А во-вторых, все имевшиеся у белогвардейцев «в наличии» программы сохранения «единой России» уже доказали свою несостоятельность. Идея монархии окончательно дискредитировала себя ещё в феврале 1917-го Идея демократии – в последующие полгода: Февральская революция пришла, демократы и либералы попытались посидеть у власти, но в итоге потеряли власть, и страна рассыпалась. Да и Учредительное собрание также успело доказать свои бессилие и «ненужность». Иными словами, никакого внятного и, главное, альтернативного большевистскому, проекта «будущей России» у белых, по сути, не было. Зато они несли с собой потенциальную перспективу «возвращения старого». И многие представители «низов», прежде всего крестьяне, воспринимали это как угрозу отнятия только что полученной земли и наказания за бесчинства, связанные с разгромом помещичьих усадеб и прочими актами «массовидного», как говорил Ленин, то есть стихийно-низового, террора первых месяцев советской власти. И хотя крестьяне бунтовали против коммунистической диктатуры в период Гражданской войны, по-настоящему мощные и опасные для большевиков выступления начались лишь с конца 1920 года, когда основные белогвардейские силы уже были разгромлены. И когда, стоит добавить, Красная армия «освободилась» для того, чтобы подавлять внутренние антибольшевистские выступления.

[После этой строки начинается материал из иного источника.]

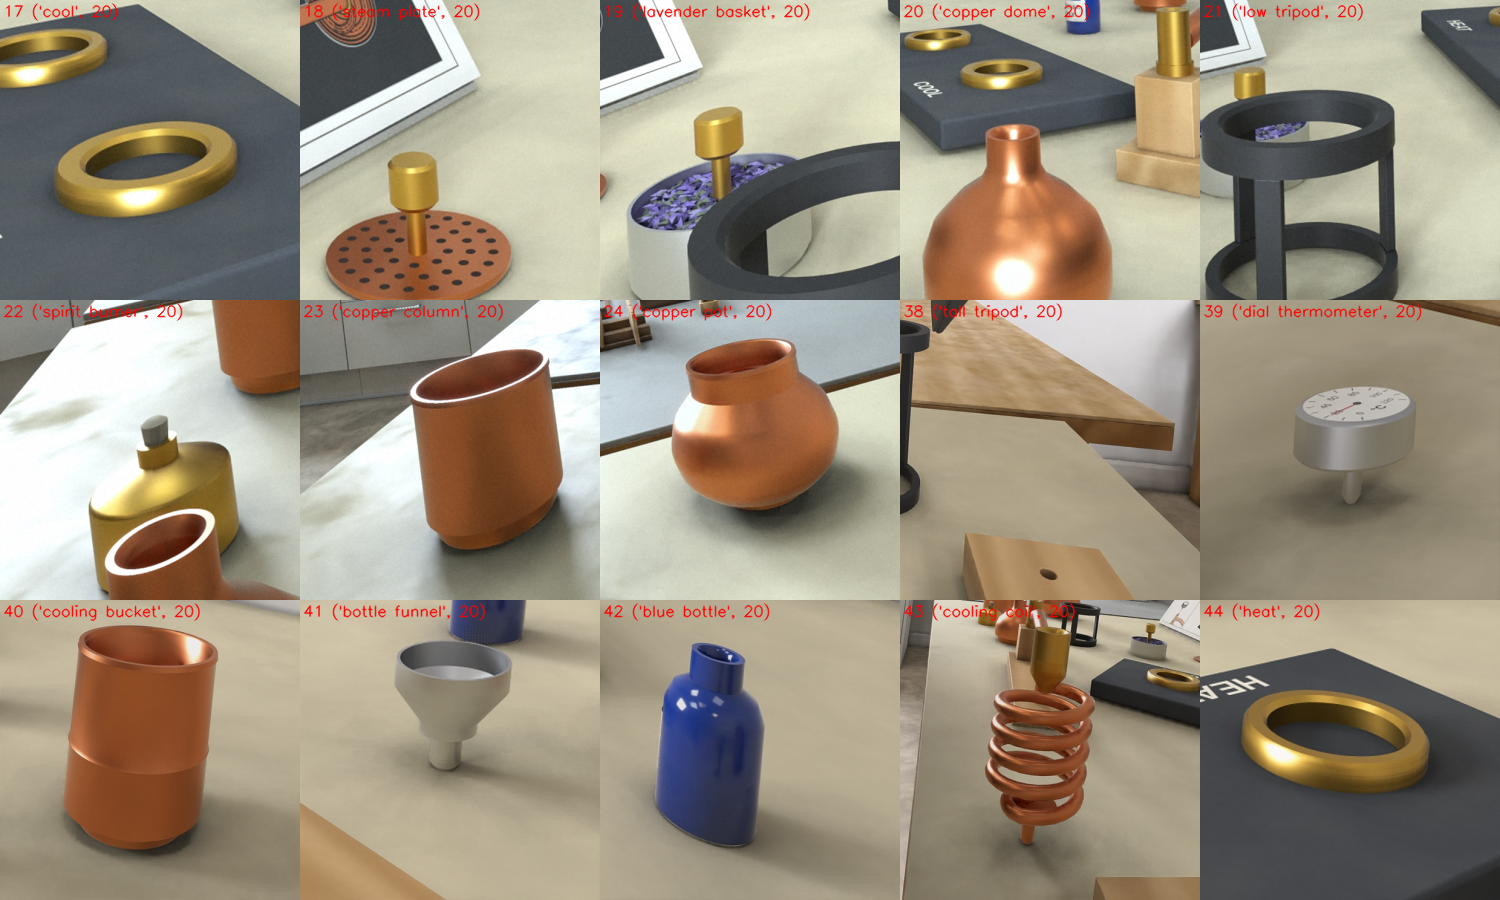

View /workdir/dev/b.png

Но главным всё-таки, на мой взгляд, было отсутствие у белых единой и кровожадно отчётливой, замешанной на бескомпромиссном фанатизме идеи «новой жизни», которая воспринималась бы миллионами людей как «новая идея великой России» (пусть и называемой в тот момент иначе – как «Советская Россия», а в перспективе – «мировая республика Советов»). А единственная сила, которая могла реинтегрировать империю (о чём, как мы выяснили, мечтали все – и белые, и красные), – это была идеократия. Поскольку же старая, православно-самодержавная идеократия рухнула, требовалась новая. Ею и стала коммунистическая, большевистская идеократия. Она в итоге и пришла к власти, и удержала эту власть.

Естественно, большевики собирали свою империю железом и кровью. Но они ее собрали, и очень показательно, что в этом процессе участвовали многие из тех, кто поначалу против выступал против большевиков. Московская политическая культура в этом смысле проявила себя очень ясно – идея великой, самой большой в мире территории, Святой Руси, государства №1, великой державы, которая должна быть больше, мощнее и лучше других, которая уже лучше других! – на всём этом большевики и основали свой проект.

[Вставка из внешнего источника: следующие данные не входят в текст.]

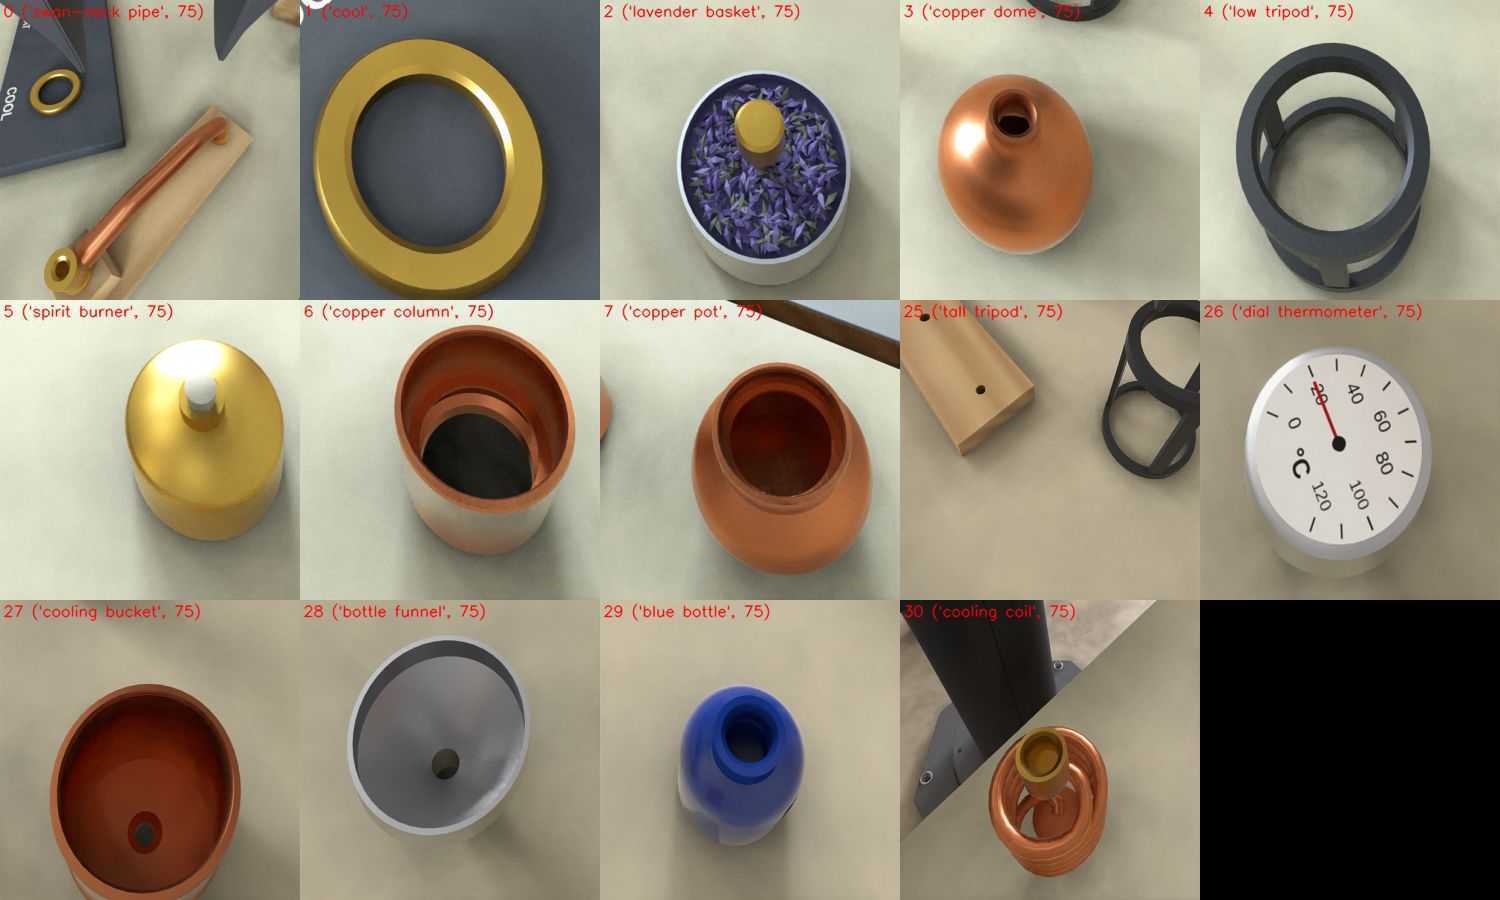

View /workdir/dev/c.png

Этот проект был основан, конечно, ещё и на том, что большевики сразу же возродили такие базовые элементы московской политической культуры, как тотальный запрет на свободу слова и политическую деятельность, а также государственный террор как основной инструмент управления обществом. Уже 27 октября 1917 года – то есть через день после прихода Ленина к власти! – были закрыты все нелояльные новой власти газеты. То есть вся независимая пресса. А 20 декабря 1917 года была создана ВЧК, фактически сразу же начавшая проводить политику «красного террора», хотя официально эта политика будет объявлена позже – 1 сентября 1918 года. Таковы были истинные первые декреты советской власти, – хотя в исторической памяти потом утвердились, в первую очередь, пропагандистские обманки, вроде «Декрета о земле» и «Декрета о мире», которые в реальности не дали народу ни того, ни другого. Зато цензура и террор вошли в жизнь общества сразу и навсегда. И именно они помогли новой власти покончить с “петербургской загогулиной” и по факту вернуться на «старую московскую колею», что было символически подчёркнуто переездом большевистского правительства «назад в Москву» 12 марта 1918 года.